Pero el camino hacia la unidad perdida, absoluta, pasa por un atrás en el tiempo antes de proseguir hacia su fin. Un fin que ya existió en ese atrás, porque todo lo que llega a ser ya fue —aunque sólo un instante, justo el momento de presentirlo— con anterioridad. En un tiempo anterior, cuando yo era ella.

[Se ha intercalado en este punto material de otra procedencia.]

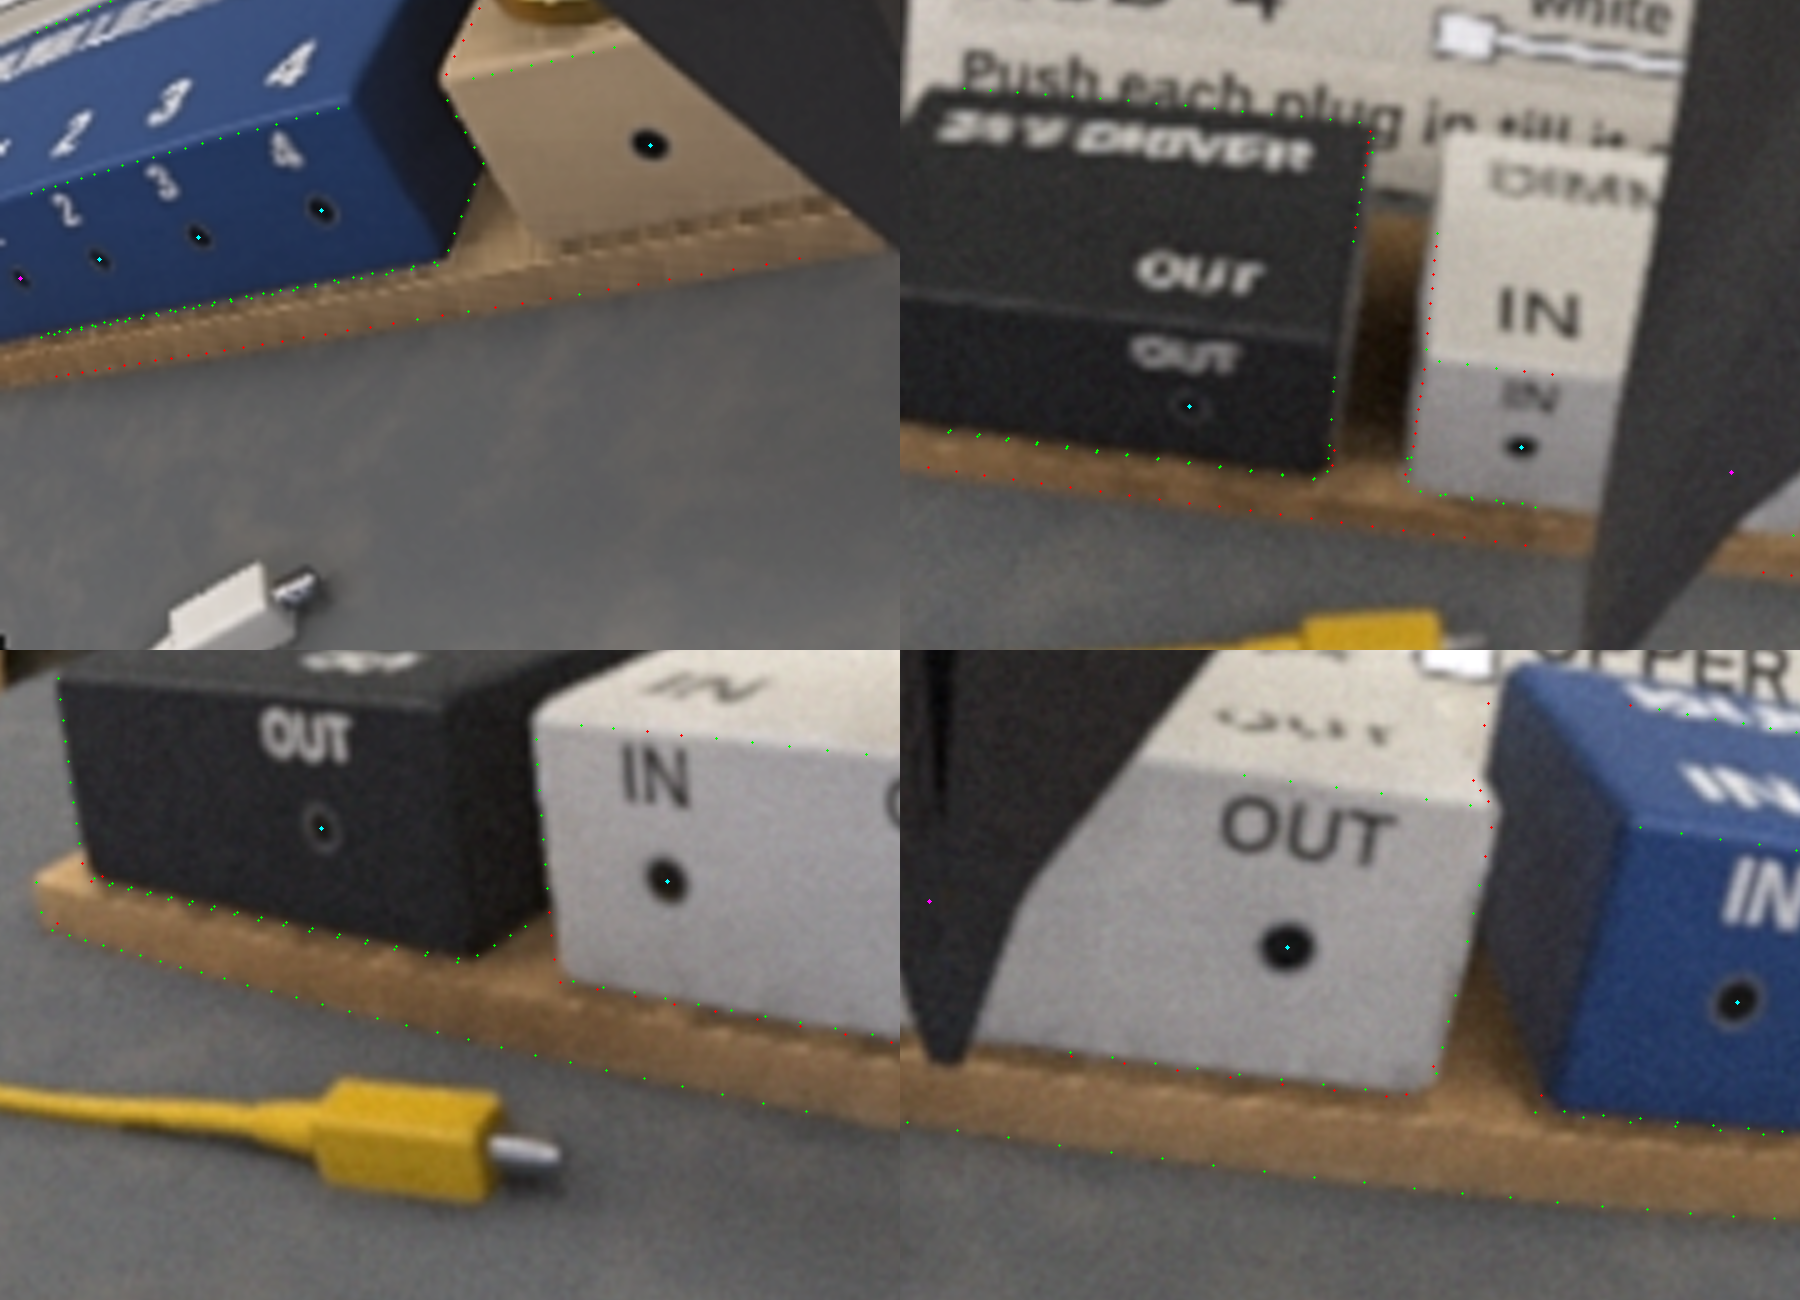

Andar ese camino, palabra a palabra, es hacer un recorrido iniciático. Hubo un tiempo anterior en que yo no era doble de ella, y desde allí, desde el jardín edénico de los primeros años, proyectaba su copia futura, la de quien llegaría a ser, la de quien habría de volver («El parque como lumbre, aquí aprendo, con balbuceos, eso que me dicen que es mi voz, eso que me dan para que sea mi voz, las palabras de ellos que no son mi lengua; pero digo quedamente las imágenes de mi morada, el agrupamiento de esmeraldas y cornalinas blandas entre las que me muevo para convocar a las formas que devuelven mi forma, pronuncio, pero no hago alusión a lo que no está pues todavía no está»).
Yo, nos dice Ana Becciú, «ha salido de la casa del padre». Y era la casa verbal. Pudo haber salido al paraíso, pero salió al exilio. Yo, «mi unidad perdida», es el exilio de sí.